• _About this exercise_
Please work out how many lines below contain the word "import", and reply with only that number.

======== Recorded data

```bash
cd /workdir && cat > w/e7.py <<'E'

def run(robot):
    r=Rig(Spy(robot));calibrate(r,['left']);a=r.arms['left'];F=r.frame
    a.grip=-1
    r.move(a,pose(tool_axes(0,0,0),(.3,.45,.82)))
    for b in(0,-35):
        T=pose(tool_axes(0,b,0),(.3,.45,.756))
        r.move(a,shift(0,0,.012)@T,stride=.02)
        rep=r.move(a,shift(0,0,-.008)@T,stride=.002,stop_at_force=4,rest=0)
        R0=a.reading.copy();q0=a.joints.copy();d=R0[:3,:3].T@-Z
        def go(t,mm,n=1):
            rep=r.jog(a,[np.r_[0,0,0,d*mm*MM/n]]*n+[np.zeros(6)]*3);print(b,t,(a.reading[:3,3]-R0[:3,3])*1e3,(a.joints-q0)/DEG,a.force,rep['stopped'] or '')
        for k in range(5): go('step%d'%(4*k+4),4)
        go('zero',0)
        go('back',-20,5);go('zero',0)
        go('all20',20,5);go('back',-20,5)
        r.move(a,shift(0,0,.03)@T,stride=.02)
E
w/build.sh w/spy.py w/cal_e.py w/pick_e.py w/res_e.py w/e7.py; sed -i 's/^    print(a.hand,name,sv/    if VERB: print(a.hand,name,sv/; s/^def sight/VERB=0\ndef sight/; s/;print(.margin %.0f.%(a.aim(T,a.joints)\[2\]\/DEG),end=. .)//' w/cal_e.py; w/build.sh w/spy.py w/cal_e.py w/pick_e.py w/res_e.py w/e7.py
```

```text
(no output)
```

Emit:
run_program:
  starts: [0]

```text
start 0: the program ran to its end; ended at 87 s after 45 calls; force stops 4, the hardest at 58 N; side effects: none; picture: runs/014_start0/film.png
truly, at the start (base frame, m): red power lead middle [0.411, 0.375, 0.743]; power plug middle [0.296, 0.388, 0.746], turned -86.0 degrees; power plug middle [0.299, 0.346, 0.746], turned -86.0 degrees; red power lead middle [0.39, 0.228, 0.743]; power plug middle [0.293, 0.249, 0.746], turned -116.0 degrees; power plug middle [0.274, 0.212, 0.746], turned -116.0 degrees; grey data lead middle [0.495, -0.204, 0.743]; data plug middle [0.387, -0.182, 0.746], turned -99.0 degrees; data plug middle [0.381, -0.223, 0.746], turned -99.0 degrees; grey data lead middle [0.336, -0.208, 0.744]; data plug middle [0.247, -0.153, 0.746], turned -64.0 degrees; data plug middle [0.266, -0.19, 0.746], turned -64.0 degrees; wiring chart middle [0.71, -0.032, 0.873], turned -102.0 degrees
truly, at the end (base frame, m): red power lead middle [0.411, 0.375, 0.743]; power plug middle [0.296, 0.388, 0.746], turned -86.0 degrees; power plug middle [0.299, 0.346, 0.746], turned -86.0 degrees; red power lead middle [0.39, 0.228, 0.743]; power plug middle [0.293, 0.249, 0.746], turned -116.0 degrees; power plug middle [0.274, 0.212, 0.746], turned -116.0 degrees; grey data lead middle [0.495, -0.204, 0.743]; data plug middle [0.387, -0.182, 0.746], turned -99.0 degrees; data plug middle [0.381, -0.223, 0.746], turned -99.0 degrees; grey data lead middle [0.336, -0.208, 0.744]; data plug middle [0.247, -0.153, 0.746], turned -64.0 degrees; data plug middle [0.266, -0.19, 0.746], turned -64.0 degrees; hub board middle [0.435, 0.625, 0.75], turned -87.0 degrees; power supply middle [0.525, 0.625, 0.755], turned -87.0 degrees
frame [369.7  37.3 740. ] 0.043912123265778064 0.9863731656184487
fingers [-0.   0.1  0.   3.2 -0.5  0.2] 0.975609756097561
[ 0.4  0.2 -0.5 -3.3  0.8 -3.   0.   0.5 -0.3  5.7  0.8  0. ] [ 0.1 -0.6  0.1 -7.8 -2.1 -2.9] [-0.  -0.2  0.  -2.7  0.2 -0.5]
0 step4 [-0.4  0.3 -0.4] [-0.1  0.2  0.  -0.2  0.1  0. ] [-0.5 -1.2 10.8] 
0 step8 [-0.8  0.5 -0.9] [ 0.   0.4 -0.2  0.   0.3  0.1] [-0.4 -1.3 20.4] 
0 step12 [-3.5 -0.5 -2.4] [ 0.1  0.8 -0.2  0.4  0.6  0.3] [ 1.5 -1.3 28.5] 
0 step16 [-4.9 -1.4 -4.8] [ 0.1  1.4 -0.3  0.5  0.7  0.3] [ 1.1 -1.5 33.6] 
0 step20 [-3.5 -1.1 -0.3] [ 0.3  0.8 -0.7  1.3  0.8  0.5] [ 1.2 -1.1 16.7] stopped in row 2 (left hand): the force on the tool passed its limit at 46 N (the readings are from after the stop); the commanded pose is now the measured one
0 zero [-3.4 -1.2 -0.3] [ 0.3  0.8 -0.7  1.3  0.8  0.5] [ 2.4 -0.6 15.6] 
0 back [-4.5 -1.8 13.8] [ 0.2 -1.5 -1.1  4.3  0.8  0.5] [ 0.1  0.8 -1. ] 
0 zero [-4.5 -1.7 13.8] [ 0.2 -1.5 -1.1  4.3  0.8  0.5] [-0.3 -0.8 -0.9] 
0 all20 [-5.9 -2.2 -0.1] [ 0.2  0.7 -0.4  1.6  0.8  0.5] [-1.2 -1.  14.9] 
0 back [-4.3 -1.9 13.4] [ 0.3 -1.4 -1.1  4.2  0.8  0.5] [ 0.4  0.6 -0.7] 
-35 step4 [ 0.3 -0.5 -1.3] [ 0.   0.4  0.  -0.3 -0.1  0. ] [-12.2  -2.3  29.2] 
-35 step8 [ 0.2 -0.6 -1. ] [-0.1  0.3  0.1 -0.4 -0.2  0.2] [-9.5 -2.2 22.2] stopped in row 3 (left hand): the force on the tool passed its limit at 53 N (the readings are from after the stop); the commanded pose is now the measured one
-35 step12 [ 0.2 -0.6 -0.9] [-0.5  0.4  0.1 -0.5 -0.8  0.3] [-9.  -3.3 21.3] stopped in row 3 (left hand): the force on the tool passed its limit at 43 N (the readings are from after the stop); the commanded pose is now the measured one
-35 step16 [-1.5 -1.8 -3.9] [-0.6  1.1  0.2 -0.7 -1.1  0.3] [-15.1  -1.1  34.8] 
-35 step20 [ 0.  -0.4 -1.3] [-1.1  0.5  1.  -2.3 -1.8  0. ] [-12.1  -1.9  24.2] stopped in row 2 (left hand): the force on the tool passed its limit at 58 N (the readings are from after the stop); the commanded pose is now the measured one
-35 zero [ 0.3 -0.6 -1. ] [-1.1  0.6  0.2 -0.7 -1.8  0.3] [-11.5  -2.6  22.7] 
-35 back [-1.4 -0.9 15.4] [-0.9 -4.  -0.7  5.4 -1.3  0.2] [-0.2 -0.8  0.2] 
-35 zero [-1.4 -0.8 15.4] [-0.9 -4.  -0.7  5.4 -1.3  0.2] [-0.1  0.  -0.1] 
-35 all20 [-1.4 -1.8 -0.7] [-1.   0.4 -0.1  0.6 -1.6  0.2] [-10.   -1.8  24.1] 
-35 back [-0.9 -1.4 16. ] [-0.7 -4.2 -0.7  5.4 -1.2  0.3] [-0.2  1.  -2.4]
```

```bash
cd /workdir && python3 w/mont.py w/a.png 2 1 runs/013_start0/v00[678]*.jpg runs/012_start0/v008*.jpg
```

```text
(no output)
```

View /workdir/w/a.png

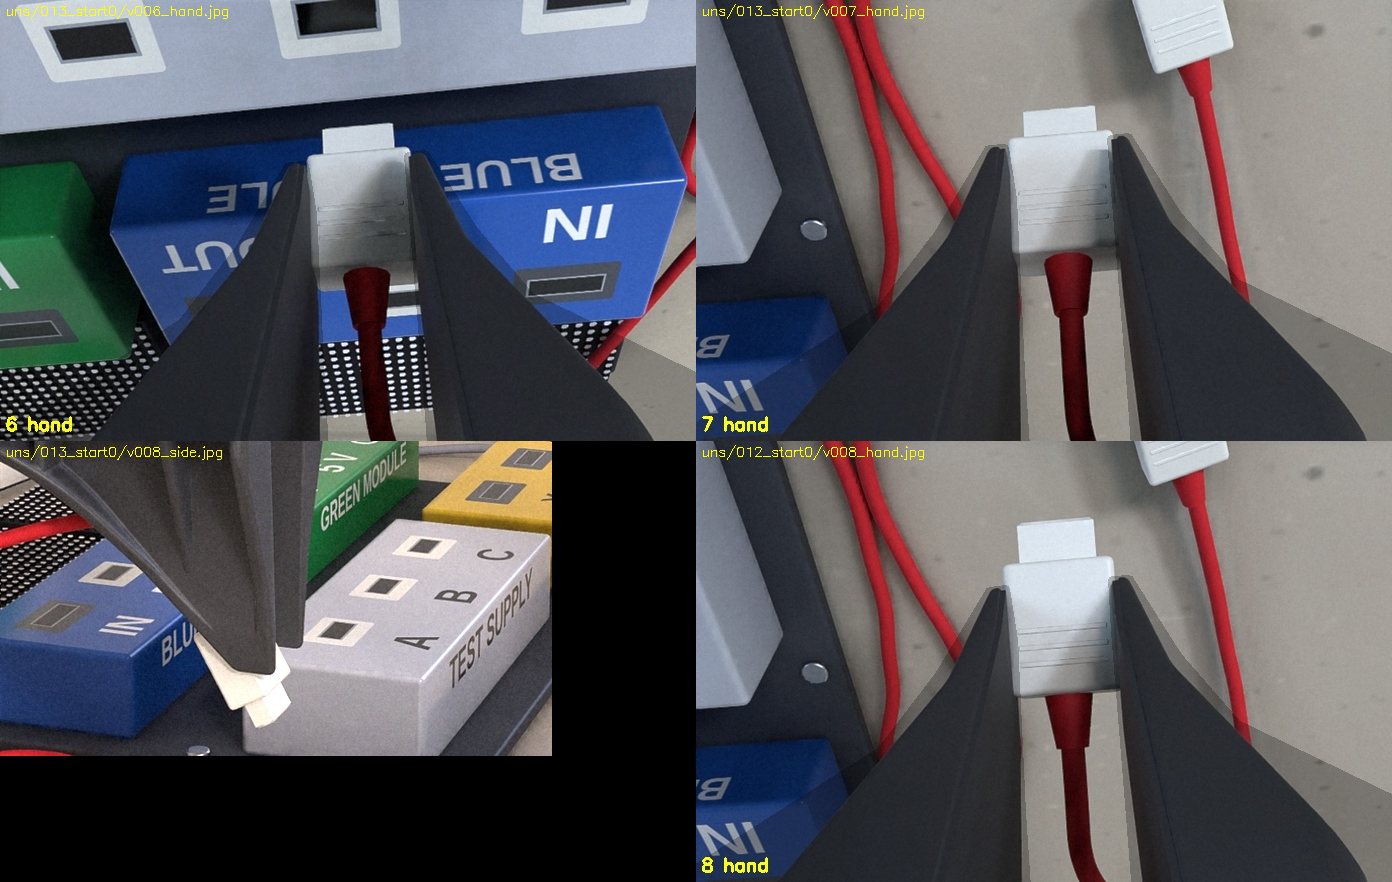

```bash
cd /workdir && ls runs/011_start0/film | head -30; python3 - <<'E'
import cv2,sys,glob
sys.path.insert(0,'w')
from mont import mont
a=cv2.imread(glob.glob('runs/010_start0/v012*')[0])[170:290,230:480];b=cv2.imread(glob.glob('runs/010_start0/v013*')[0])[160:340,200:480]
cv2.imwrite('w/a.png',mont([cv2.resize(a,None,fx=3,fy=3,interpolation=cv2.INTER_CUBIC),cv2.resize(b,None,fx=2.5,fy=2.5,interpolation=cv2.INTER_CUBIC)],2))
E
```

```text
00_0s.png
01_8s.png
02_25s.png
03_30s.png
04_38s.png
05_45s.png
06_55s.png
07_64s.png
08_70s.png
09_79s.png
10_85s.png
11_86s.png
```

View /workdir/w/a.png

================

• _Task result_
2